Photo credit Joe Pugliese
“The sooner we can get back to putting our arms around each other is everything. You know, when I look out at 20,000 people, I have no idea if you’re a Democrat, Republican or Independent. At that moment, we’re all about that song, that experience and moment.”
“That’s the humanity of all of it. And that’s the biggest travesty in all of this.” Few artists have a fanbase as rabid as the man behind “Talladega,” “Mr. Misunderstood,” “Homeboy,” “Springsteen,” and “Smoke A Little Smoke.” But as much as his shows are almost high impact altar calls, there is also a sense of being seen and recognized in spite of living a life beyond the Kardashianity of modern living. It’s not about private jets, $3000 bottles of wine or Gucci ice tongs, but hard work recognized and love shared.

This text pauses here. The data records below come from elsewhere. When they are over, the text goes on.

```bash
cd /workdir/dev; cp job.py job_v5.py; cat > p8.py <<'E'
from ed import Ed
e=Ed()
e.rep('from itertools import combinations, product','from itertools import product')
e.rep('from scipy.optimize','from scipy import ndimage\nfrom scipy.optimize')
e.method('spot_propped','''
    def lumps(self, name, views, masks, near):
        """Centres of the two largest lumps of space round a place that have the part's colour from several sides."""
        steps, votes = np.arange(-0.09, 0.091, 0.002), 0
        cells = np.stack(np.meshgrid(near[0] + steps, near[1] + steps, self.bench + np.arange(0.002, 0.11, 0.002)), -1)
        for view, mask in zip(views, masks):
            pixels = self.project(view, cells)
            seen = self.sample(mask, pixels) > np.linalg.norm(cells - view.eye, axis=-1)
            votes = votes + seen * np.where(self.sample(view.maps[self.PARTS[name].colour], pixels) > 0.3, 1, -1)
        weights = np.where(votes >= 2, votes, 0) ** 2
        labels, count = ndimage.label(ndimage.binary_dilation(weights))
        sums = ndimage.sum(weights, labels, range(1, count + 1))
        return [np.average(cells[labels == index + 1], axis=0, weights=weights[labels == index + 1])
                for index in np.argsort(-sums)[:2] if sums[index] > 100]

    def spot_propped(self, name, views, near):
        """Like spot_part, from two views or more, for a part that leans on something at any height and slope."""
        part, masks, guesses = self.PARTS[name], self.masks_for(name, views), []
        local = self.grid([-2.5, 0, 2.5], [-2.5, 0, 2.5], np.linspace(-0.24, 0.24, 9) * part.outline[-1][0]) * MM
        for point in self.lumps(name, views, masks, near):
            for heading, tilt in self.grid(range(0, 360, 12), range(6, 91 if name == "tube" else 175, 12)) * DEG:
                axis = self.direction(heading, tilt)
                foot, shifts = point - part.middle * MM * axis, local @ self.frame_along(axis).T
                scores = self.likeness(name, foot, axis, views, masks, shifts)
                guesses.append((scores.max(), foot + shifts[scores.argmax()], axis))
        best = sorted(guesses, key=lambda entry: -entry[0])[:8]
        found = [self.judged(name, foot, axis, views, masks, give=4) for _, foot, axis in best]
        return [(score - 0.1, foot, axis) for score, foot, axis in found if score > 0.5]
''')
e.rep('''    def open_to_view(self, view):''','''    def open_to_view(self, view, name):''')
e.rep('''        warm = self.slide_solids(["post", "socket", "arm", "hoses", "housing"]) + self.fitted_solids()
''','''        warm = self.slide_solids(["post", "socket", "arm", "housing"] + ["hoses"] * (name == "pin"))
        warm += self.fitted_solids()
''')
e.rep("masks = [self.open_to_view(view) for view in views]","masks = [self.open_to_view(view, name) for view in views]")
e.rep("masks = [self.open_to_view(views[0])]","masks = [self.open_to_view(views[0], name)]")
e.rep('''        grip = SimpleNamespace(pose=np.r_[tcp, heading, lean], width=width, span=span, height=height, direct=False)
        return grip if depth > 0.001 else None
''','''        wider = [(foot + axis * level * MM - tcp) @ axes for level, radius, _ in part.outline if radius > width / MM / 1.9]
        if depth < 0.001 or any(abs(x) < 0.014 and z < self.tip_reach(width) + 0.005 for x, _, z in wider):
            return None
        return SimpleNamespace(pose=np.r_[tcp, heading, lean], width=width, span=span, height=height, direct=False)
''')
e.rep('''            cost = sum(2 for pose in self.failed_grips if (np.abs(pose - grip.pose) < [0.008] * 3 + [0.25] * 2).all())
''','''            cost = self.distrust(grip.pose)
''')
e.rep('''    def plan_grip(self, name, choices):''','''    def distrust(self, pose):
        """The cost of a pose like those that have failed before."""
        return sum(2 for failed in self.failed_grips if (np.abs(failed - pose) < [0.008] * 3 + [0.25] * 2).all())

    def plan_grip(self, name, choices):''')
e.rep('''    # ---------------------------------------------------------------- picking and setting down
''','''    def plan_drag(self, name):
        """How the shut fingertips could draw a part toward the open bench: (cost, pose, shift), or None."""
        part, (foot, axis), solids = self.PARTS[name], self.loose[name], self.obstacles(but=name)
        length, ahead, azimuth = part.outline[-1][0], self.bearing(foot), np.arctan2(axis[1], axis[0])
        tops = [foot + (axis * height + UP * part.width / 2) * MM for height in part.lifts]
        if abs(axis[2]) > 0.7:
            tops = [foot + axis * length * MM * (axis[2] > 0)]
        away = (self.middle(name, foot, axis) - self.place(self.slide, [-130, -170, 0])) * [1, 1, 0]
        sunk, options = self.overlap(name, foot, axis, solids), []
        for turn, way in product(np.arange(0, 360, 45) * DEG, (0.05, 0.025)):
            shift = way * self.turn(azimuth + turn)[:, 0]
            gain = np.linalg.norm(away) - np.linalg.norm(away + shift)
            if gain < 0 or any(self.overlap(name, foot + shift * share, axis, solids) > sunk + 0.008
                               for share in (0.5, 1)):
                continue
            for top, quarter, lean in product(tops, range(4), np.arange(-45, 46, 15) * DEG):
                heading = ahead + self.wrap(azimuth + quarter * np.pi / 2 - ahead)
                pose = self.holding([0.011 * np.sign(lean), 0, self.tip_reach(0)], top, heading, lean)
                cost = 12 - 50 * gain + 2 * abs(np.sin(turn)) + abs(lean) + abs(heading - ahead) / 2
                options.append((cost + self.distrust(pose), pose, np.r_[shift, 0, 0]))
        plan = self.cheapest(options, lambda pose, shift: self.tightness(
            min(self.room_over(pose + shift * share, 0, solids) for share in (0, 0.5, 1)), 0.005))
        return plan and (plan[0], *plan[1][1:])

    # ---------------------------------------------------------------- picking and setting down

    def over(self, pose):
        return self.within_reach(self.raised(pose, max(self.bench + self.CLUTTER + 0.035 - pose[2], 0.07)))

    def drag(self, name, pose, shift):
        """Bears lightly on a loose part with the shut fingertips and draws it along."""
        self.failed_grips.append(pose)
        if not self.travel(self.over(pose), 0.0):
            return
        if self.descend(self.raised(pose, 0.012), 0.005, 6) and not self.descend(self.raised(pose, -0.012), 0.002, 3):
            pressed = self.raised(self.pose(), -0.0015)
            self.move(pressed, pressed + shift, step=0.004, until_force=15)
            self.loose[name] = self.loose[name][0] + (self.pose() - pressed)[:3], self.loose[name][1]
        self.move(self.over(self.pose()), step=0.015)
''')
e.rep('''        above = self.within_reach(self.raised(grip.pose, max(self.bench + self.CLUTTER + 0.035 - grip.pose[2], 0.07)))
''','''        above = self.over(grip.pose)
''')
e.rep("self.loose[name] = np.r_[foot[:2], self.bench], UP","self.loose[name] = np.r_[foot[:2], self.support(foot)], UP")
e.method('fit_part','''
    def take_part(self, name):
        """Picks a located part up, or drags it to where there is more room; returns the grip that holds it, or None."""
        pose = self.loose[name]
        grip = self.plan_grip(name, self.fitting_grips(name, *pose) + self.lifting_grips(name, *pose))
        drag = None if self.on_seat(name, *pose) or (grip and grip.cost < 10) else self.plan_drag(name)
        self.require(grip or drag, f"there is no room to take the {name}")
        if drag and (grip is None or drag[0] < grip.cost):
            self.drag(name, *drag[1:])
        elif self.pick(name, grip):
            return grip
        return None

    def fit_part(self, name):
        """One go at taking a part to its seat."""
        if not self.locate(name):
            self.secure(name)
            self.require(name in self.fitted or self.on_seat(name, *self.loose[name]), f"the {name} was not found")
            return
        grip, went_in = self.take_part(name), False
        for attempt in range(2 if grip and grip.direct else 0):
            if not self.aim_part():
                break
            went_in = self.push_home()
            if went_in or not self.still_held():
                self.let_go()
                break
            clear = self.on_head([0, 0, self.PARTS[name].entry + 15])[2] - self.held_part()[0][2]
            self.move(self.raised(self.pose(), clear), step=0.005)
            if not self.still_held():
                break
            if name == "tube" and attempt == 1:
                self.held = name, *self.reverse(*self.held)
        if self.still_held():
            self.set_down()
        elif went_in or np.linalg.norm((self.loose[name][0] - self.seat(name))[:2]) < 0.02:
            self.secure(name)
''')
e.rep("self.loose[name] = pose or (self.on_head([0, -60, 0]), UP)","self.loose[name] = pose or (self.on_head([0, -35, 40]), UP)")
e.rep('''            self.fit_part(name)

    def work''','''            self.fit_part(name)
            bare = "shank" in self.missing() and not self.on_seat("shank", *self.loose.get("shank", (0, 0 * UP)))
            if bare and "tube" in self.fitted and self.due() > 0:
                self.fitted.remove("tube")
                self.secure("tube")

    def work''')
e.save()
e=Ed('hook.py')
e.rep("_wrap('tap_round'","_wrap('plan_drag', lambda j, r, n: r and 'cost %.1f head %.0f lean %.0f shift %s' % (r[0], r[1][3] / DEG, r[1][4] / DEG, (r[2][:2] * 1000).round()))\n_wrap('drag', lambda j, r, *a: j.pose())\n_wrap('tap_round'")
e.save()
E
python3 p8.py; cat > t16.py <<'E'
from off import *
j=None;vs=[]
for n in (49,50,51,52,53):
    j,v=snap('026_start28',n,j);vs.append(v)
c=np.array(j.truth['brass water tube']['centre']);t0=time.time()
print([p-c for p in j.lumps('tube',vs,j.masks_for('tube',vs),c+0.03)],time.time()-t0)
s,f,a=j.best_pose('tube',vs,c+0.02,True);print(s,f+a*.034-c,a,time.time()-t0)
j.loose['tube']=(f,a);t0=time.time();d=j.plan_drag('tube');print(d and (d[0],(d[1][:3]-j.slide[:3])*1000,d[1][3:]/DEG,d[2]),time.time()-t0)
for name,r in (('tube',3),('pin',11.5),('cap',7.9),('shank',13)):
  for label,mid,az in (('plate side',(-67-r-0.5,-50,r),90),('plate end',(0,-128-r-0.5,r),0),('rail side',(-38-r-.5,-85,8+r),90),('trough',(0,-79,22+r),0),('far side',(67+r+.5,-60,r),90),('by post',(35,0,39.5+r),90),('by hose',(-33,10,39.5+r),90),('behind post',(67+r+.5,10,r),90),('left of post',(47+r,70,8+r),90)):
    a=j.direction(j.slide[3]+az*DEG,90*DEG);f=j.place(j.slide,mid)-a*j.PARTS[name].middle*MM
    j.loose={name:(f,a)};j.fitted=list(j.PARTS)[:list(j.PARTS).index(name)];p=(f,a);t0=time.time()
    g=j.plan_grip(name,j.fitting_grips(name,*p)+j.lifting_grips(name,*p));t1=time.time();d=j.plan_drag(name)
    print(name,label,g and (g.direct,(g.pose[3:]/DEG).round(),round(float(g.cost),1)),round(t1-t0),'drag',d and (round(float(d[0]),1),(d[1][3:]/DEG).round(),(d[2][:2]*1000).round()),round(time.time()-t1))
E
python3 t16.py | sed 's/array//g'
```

With his latest trifecta, Church sought to change up his creative game. While again working with iconoclast producer Jay Joyce (Cage the Elephant, Coheed and Cambria), the pair dispatched to a restaurant in the Carolina mountains; out of season, the pair set up shop. For Church, it was a departure from his traditional creative process of writing a song each day – and capturing it live that night.
“I didn’t edit what I showed,” marvels the man who won for CMA Album of the Year in 2012 for Chief and 2016 for Mr. Misunderstood. “Whatever came out that day, we put that on. This was 28 days, period. Normally, I write a bazillion songs, then we have a small group – and I’ll sort of find the album. If I’m missing something I’ll start sharpening the edges.
“But here, that’s the vulnerability (of this). I wasn’t thinking, ‘I’m going to get dinged because I sing about the heart all the time.’ I didn’t think about that; I thought about the next song.” As for the heart, something Church has expressed plenty of over the years, it is stunning to see him create a project that not just wears the name, but turns on the concept of so many definitions and realities of the human heart.

“I had ‘Heart of Fire,’ ‘Heart of the Night,’ ‘Never Break Heart,’” he marvels. “It didn’t occur to me ‘til the end that those themes were coming through. These were the thoughts coming out of my head, that’s what makes this record…

“Halfway through, we were committed to write a song, record a song, check it out and then move on. Every single day. Jay would stay in the studio after we were done, working and listening.

“We were 12, 13 songs in, I was like, ‘Is this any good?’ Jay gave me a big grin, says, ‘Pretty good.’

“Because it was done this way, you get to see what was on my conscience from an artist’s perspective. You also get to see a playful thing I’d never done before. This record removed a self-consciousness— that I had to be a certain way.”

Whether the hard-charging empathy of “People Break,” the enduring, “Never Break Heart,” the story-telling feminism of, “Bad Mother Trucker” or the life-affirming, “Hell of a View,” there’s a vulnerability that’s never been there before. Though recorded before the pandemic shutdown began – indeed, Church had just finished a vocal when someone asked if he’s heard about this virus – in many ways, the songs of Heart, &, and Soul express some of our own foibles, fumbles and hopes.

“People don’t let me evolve,” he says of the pressure to remain that wild-eyed kid. “That was a long time ago. We still have rebel tendencies, but we’ve grown. I don’t ever think, ‘I need to rebel against this.’ It’s just that what I do doesn’t always fit in the box.”